После поцелуев, объятий с онемевшей от счастья матерью, с растерянным, беспомощным, как дитя, отцом, с братьями, выросшими, худыми, которые смотрели на меня в немом восхищении, после поздравлений соседей, которые валом повалили в хату, радостных восклицаний первый мой вопрос — о Люсе. Родители о ней знали. Писал им, спрашивал о ней, пока еще шла война.
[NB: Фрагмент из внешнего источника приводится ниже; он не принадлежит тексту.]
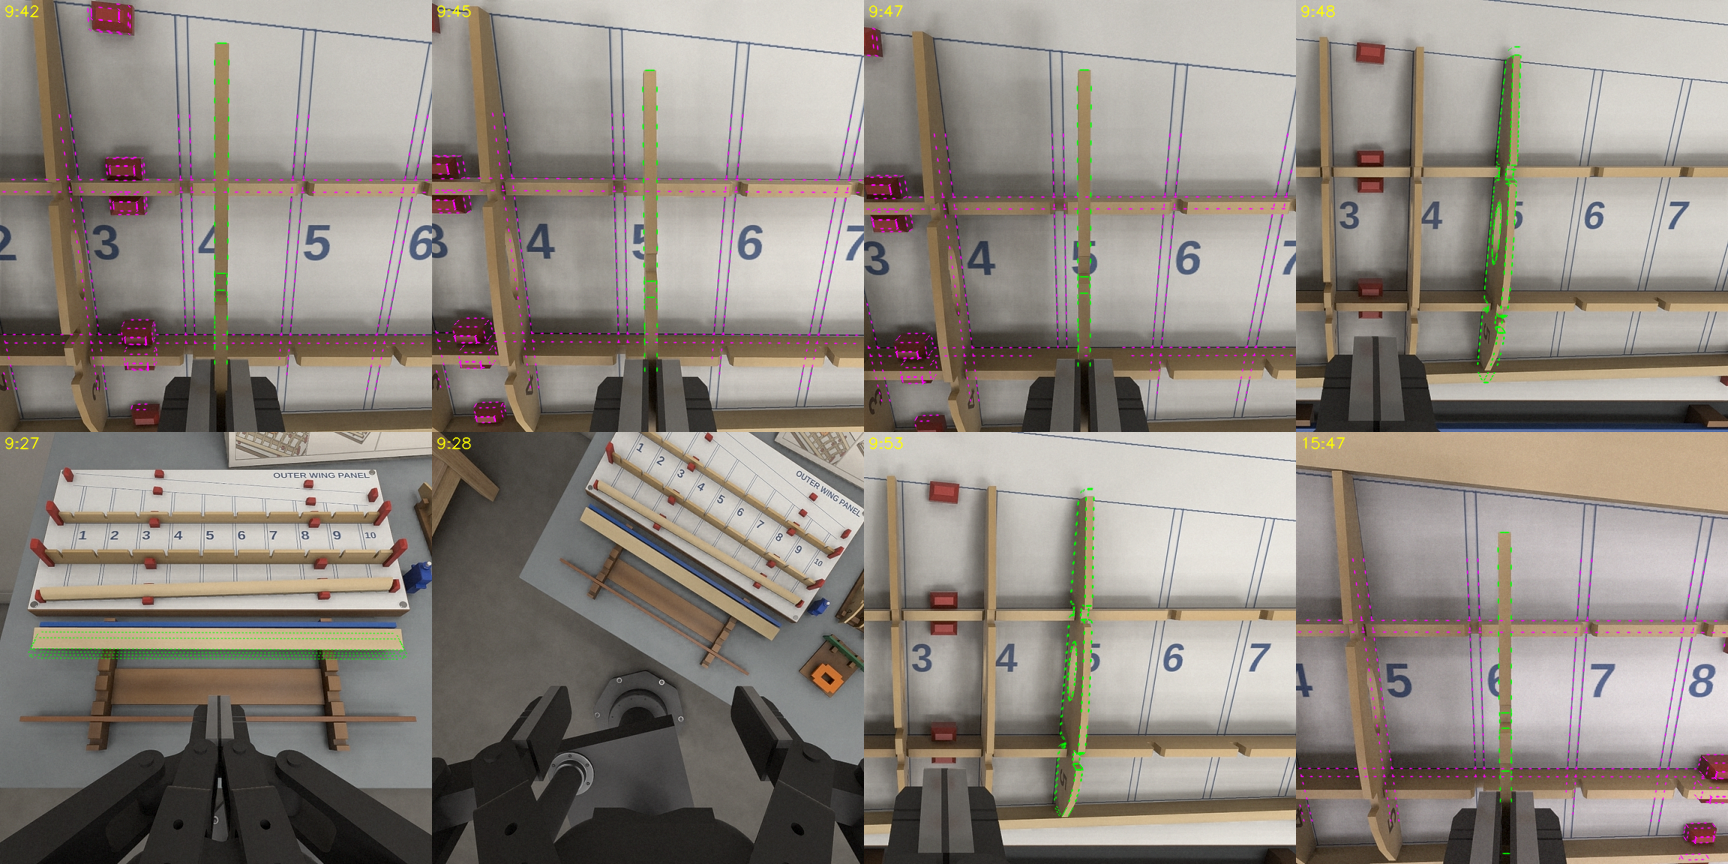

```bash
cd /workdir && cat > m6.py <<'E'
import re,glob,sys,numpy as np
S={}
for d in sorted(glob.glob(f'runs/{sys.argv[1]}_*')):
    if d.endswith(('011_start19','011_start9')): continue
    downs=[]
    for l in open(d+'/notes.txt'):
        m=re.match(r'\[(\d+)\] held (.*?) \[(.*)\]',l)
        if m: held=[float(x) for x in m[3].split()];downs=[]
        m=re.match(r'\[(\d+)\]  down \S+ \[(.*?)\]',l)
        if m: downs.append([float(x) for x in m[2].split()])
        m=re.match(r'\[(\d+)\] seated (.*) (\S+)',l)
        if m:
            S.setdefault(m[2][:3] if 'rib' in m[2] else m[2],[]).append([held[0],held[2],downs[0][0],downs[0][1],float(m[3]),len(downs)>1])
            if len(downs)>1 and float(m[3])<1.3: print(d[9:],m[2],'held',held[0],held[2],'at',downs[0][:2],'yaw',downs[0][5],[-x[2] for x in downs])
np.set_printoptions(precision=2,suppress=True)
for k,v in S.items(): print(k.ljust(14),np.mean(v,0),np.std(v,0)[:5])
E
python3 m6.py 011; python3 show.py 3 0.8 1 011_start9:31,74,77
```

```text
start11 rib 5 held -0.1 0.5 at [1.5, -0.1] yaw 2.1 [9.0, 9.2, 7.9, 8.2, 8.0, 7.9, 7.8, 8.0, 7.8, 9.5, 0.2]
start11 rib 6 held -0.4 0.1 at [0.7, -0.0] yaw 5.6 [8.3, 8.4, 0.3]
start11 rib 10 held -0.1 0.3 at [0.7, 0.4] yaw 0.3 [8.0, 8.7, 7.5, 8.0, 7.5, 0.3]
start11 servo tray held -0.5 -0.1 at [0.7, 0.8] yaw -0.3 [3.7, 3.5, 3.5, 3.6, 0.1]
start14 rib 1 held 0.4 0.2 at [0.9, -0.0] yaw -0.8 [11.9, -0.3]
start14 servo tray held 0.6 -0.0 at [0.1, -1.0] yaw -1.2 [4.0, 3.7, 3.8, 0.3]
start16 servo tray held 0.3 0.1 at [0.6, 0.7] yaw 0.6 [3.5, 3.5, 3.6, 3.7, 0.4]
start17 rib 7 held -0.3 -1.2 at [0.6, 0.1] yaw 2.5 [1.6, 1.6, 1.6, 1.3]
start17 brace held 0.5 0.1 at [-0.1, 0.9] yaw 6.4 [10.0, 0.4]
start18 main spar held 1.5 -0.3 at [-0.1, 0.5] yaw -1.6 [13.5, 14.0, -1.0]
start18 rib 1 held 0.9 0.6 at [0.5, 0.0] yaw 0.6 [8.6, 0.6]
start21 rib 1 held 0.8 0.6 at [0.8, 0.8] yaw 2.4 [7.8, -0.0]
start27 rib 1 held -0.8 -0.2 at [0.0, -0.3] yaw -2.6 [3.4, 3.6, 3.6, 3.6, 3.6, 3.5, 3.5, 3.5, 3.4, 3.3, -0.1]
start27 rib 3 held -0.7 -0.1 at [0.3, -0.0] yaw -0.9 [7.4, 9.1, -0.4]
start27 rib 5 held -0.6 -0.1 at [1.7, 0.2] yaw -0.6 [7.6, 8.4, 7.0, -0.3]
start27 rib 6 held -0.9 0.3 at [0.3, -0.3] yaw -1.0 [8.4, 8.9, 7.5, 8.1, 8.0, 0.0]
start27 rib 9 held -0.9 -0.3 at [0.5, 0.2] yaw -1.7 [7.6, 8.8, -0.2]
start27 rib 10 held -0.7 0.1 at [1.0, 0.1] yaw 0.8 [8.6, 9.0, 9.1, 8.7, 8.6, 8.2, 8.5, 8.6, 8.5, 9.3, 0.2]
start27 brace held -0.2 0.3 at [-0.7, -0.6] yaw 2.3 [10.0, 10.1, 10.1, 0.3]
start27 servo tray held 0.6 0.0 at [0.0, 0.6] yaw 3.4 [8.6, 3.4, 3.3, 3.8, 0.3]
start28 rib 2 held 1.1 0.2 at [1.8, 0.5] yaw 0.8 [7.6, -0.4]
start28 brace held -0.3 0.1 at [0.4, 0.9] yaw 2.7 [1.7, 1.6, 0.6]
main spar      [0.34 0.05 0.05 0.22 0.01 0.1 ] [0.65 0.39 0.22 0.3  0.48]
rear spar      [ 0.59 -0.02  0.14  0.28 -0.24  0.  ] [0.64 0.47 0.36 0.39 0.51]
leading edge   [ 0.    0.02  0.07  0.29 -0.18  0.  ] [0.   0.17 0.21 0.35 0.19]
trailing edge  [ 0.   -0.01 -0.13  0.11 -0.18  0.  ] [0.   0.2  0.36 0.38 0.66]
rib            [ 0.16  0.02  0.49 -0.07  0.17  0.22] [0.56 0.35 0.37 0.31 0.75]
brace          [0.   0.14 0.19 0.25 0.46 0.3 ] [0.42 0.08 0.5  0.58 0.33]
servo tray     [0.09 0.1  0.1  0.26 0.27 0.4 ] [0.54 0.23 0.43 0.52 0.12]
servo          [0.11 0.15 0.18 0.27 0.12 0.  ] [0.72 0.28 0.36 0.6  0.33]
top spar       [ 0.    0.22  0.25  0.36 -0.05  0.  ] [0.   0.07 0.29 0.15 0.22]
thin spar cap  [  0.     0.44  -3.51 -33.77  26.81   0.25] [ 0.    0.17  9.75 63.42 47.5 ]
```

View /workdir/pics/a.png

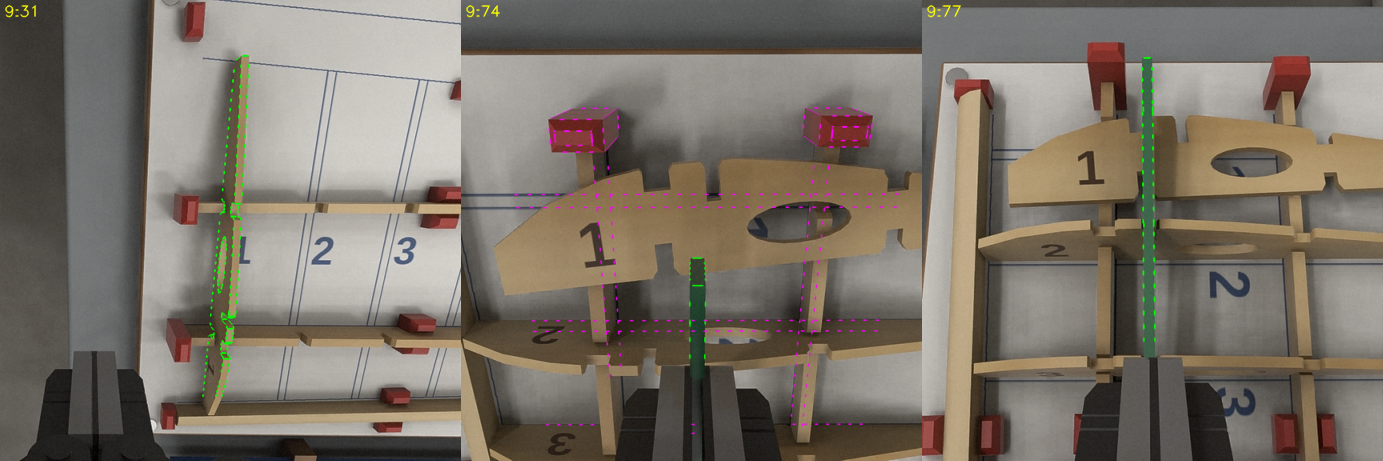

К вечеру, только накинув на плечи шинель, чтобы все видели мой орден и три медали, я вышел на улицу. Как радостно было узнавать знакомые лица, какими родными и близкими кажутся даже те, на кого прежде и внимания не обращал, с кем, может, и не здоровался! Сегодня все со мной приветливы, радостно удивлены. Человек вернулся с войны, вырос, повзрослел! Мужчины, как с равным, здороваются со мной за руку. Осторожно, чтобы не обидеть меня, кто-нибудь вспомнит о ровесниках, которые ушли вместе со мной, но вот не вернулись.
Только успел я дойти до центральной площади, пыльной, неуютной, с облезлой деревянной трибуной посредине, как встретил одну из своих одноклассниц. Она мне сказала, что Люся здесь и, кажется, еще не уехала. Я бросился на прежнюю Люсину квартиру, и предчувствие меня не подвело. Люся была там.
Слепец! Я даже не замечал, как радость превращается в боль и муку. Люся встретила меня неласково. Она стояла растерянная, испуганная и не пыталась скрывать свои чувства. Похудевшая, поблекшая, будто тяжелая болезнь подточила ее и она только-только встала на ноги. Но все-таки это была Люся, и, охваченный счастливым порывом, я не хотел ничего замечать. Спрашивал о здоровье, о семье, о том, много ли писала мне писем на фронт. Она сказала, что завтра ей очень нужно быть в Боровцах, — я предложил сейчас же проводить ее до самых Боровцов. И случилось чудо. Люся будто повеселела. Она взяла с собой маленький узелок, и мы двинулись.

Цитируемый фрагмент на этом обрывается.